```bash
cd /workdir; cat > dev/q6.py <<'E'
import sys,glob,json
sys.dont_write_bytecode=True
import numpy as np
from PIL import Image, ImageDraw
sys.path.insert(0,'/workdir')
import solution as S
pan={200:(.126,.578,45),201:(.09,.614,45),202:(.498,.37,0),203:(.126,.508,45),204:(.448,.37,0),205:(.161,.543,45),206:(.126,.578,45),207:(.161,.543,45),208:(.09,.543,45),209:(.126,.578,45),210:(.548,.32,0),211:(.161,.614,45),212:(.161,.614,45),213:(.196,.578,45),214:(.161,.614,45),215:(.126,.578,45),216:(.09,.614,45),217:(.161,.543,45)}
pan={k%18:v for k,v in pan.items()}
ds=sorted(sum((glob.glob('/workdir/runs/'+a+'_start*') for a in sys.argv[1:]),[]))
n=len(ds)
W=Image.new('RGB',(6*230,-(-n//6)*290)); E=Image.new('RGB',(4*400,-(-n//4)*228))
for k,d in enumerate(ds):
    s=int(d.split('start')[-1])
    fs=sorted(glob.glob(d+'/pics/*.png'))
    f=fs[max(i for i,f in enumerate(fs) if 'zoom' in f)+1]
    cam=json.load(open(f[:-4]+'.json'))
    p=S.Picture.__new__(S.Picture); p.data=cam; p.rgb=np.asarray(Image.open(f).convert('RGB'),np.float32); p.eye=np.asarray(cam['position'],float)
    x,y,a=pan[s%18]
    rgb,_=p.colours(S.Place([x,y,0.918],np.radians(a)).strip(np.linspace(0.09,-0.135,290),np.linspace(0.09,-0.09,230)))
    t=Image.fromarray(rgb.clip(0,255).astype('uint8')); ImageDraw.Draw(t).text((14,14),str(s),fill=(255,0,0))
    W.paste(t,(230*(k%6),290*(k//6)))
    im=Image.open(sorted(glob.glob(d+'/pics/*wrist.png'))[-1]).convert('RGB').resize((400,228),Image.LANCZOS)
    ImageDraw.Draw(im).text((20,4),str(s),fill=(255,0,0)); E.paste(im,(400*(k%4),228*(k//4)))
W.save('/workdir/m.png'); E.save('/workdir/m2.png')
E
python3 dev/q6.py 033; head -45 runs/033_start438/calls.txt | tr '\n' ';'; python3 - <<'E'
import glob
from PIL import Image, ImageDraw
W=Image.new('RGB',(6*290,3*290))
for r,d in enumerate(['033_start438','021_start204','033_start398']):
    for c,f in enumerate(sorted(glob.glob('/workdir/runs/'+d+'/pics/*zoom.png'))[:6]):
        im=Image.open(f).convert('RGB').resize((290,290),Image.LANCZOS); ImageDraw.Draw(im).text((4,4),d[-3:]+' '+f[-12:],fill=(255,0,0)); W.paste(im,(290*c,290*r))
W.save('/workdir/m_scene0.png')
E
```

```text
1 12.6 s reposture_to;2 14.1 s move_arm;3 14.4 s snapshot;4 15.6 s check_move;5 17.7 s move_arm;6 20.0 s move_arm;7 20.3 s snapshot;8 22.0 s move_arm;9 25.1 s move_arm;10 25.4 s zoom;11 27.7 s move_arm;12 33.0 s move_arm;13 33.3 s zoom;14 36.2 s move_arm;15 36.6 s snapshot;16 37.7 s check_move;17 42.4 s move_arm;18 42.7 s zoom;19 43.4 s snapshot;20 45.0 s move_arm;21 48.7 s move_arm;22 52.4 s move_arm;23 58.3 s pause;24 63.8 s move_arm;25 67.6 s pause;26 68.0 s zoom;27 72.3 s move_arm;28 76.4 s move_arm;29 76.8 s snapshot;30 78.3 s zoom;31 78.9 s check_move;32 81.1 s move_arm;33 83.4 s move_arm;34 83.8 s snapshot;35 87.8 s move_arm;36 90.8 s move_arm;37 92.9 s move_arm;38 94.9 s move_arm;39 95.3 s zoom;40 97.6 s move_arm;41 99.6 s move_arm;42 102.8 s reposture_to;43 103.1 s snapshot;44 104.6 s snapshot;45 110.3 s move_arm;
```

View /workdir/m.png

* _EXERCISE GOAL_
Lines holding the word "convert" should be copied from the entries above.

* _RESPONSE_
    p=S.Picture.__new__(S.Picture); p.data=cam; p.rgb=np.asarray(Image.open(f).convert('RGB'),np.float32); p.eye=np.asarray(cam['position'],float)
    im=Image.open(sorted(glob.glob(d+'/pics/*wrist.png'))[-1]).convert('RGB').resize((400,228),Image.LANCZOS)
        im=Image.open(f).convert('RGB').resize((290,290),Image.LANCZOS); ImageDraw.Draw(im).text((4,4),d[-3:]+' '+f[-12:],fill=(255,0,0)); W.paste(im,(290*c,290*r))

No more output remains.